Kim Phuc and Nick Ut Meet Again

by Horst Faas and Marianne Fulton

During the war Nick Ut visited Kim Phuc several times after she had returned to her home village of Trang Bang in November 1972. "I used to stop by and ask how Kim was doing. The family was living in a smaller house." He said.

When the fall of Saigon to North Vietnamese troops was imminent Nick Ut was evacuated and finally landed in the United States.

He met Kim Phuc again - it was seventeen years after the dramatic day in Trang Bang and fourteen years since he saw her last a few weeks before the end of the war.

"The Los Angeles Times Magazine wanted to do a story about Kim Phuc and me and I told them that Kim is in Cuba, studying Spanish and being trained as a pharmacist. So we went to Cuba, and I saw Kim again. She introduced me to her fiancee, a student from North Vietnam." Nick explains. She married Bui Huy Toan in Cuba.

Reminiscing about the 1989 re-union in Havana while meeting again in London a few weeks ago Kim Phuc said: "For many months in hospital I just lived in great pain. I cannot remember much, just the pain. But then the pain subsided, and I could go back home to Trang Bang. For the first time I really looked at myself, and my first thought was that with a scarred body like mine I would never have a boyfriend. Fortunately that wasn't so - and I could introduce 'Uncle Nick' to my boyfriend, who is now my husband and father of my two sons."

A Korean friend of the couple paid for a honeymoon vacation out of Cuba in Moscow in 1992. On the return flight from Moscow to Havana both Kim Phuc and her husband defected. After they had walked off the plane in Gander, Newfoundland, Canada, Nick Ut talked to Kim Phuc on the phone. "She was so happy," said Nick Ut. 

Nick Ut  visits Kim Phuc and her family often in Toronto. "Kim and I are almost like family, she calls me "uncle" and I talk with her almost every week" he said. 


AFTER THE WAR ENDED
Who Dropped the Bombs?

The story of the heart wrenching "Napalm Girl" photograph was accurately and in detail reported in the immediate aftermath of the incident. The news agency and newspaper stories, including those of Peter Arnett and Fox Butterfield reported independently that the incident was involving only Vietnamese and happened during an all-Vietnamese fight.  The only foreigners, among them also Americans, were the reporters on the scene. 

The airstrike had been requested by a commander of the Vietnamese 25th Army Division and was provided by the exclusively Vietnamese co-ordinated and controlled 518th Vietnamese Airforce Squadron (VNAF), with
Vietnamese pilots in the cockpits. Unlike in previous years of the war both the ground units and the Airforce Squadron had no U.S. advisors attached to them anymore. 

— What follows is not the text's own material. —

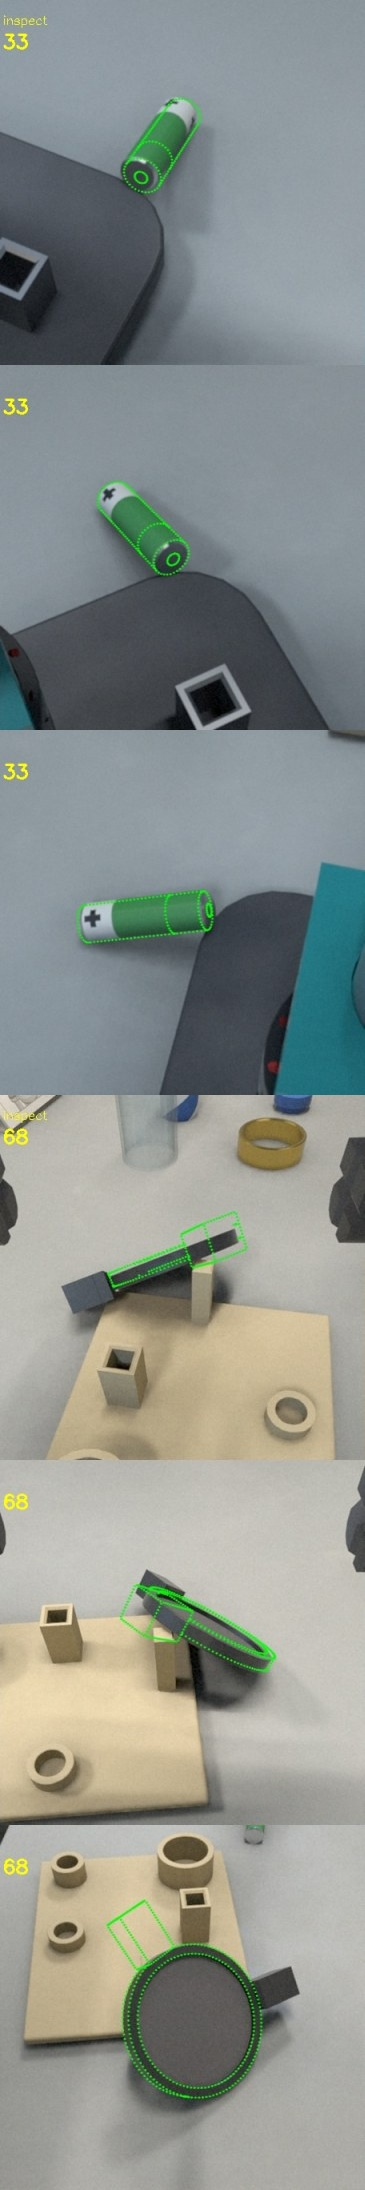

In June 1972 the "Vietnamization" of the war had been almost completed and most American fighting forces and men had been withdrawn. By March 1973 all US combat forces had left Vietnam and the Vietnamese fought on their own, until defeat in 1975.

Since the war ended in 1975 the Vietnam war myth was created that the air-strike was in fact ordered, co-ordinated or even flown by American commanders and pilots. In 1996 a former U.S. Army captain (John Plummer, now a Methodist minister) even claimed and "confessed" to have taken part in the air-strike, later only  claiming to have ordered the attack. His claim was thoroughly investigated and discredited a year later. He had lacked authority to communicate with the Vietnamese Airforce at the time of the incident.

A reader of the International Herald Tribune  in a letter to the editor wrote to end the discussion of the question who dropped the bomb: "it is good for the facts to be set straight. However, the power of the photo has nothing to do with who was responsible. It results from the depiction of the unimaginable pain and suffering that war brings to all who play a role in its ugly chain of events." (Letter by Kevin B. Marvel, Alexander, Virginia, IHT, July 11, 2000).